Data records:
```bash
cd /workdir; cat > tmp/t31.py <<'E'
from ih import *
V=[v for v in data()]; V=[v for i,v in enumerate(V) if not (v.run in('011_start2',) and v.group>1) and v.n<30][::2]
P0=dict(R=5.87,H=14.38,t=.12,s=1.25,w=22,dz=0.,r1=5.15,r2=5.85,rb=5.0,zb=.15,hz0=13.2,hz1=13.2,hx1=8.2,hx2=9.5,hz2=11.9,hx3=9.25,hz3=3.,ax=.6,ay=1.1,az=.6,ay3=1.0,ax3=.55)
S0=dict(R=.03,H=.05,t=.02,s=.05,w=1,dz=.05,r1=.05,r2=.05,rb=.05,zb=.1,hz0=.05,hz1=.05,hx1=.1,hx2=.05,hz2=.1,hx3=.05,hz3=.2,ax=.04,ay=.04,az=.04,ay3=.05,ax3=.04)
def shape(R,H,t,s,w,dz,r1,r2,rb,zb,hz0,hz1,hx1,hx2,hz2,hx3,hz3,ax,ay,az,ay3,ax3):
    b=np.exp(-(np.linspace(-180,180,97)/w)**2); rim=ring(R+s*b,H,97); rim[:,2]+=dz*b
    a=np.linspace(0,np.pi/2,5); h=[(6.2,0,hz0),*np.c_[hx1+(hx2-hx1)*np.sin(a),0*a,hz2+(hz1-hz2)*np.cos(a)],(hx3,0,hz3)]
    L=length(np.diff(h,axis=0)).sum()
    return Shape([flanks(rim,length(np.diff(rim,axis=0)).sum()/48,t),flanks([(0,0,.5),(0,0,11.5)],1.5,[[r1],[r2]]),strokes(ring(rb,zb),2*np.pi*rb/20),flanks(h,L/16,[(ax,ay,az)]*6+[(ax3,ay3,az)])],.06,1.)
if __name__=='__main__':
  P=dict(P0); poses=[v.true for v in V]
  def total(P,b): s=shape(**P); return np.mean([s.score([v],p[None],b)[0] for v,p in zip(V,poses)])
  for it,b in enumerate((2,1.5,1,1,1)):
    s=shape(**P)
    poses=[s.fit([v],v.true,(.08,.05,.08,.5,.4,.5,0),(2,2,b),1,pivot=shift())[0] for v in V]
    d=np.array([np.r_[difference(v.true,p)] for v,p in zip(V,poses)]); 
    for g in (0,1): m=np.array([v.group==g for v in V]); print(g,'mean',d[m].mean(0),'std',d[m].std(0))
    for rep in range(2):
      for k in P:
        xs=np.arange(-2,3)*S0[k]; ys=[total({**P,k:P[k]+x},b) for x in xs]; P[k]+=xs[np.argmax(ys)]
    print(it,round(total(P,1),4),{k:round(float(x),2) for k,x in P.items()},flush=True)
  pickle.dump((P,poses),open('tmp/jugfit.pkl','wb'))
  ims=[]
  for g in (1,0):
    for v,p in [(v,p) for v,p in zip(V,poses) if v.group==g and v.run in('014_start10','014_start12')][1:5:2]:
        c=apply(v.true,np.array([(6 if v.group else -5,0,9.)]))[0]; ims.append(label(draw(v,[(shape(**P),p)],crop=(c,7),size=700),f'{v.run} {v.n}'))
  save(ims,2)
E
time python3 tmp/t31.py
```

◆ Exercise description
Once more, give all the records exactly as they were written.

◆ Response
```bash
cd /workdir; cat > tmp/t31.py <<'E'
from ih import *
V=[v for v in data()]; V=[v for i,v in enumerate(V) if not (v.run in('011_start2',) and v.group>1) and v.n<30][::2]
P0=dict(R=5.87,H=14.38,t=.12,s=1.25,w=22,dz=0.,r1=5.15,r2=5.85,rb=5.0,zb=.15,hz0=13.2,hz1=13.2,hx1=8.2,hx2=9.5,hz2=11.9,hx3=9.25,hz3=3.,ax=.6,ay=1.1,az=.6,ay3=1.0,ax3=.55)
S0=dict(R=.03,H=.05,t=.02,s=.05,w=1,dz=.05,r1=.05,r2=.05,rb=.05,zb=.1,hz0=.05,hz1=.05,hx1=.1,hx2=.05,hz2=.1,hx3=.05,hz3=.2,ax=.04,ay=.04,az=.04,ay3=.05,ax3=.04)
def shape(R,H,t,s,w,dz,r1,r2,rb,zb,hz0,hz1,hx1,hx2,hz2,hx3,hz3,ax,ay,az,ay3,ax3):
    b=np.exp(-(np.linspace(-180,180,97)/w)**2); rim=ring(R+s*b,H,97); rim[:,2]+=dz*b
    a=np.linspace(0,np.pi/2,5); h=[(6.2,0,hz0),*np.c_[hx1+(hx2-hx1)*np.sin(a),0*a,hz2+(hz1-hz2)*np.cos(a)],(hx3,0,hz3)]
    L=length(np.diff(h,axis=0)).sum()
    return Shape([flanks(rim,length(np.diff(rim,axis=0)).sum()/48,t),flanks([(0,0,.5),(0,0,11.5)],1.5,[[r1],[r2]]),strokes(ring(rb,zb),2*np.pi*rb/20),flanks(h,L/16,[(ax,ay,az)]*6+[(ax3,ay3,az)])],.06,1.)
if __name__=='__main__':
  P=dict(P0); poses=[v.true for v in V]
  def total(P,b): s=shape(**P); return np.mean([s.score([v],p[None],b)[0] for v,p in zip(V,poses)])
  for it,b in enumerate((2,1.5,1,1,1)):
    s=shape(**P)
    poses=[s.fit([v],v.true,(.08,.05,.08,.5,.4,.5,0),(2,2,b),1,pivot=shift())[0] for v in V]
    d=np.array([np.r_[difference(v.true,p)] for v,p in zip(V,poses)]); 
    for g in (0,1): m=np.array([v.group==g for v in V]); print(g,'mean',d[m].mean(0),'std',d[m].std(0))
    for rep in range(2):
      for k in P:
        xs=np.arange(-2,3)*S0[k]; ys=[total({**P,k:P[k]+x},b) for x in xs]; P[k]+=xs[np.argmax(ys)]
    print(it,round(total(P,1),4),{k:round(float(x),2) for k,x in P.items()},flush=True)
  pickle.dump((P,poses),open('tmp/jugfit.pkl','wb'))
  ims=[]
  for g in (1,0):
    for v,p in [(v,p) for v,p in zip(V,poses) if v.group==g and v.run in('014_start10','014_start12')][1:5:2]:
        c=apply(v.true,np.array([(6 if v.group else -5,0,9.)]))[0]; ims.append(label(draw(v,[(shape(**P),p)],crop=(c,7),size=700),f'{v.run} {v.n}'))
  save(ims,2)
E
time python3 tmp/t31.py
```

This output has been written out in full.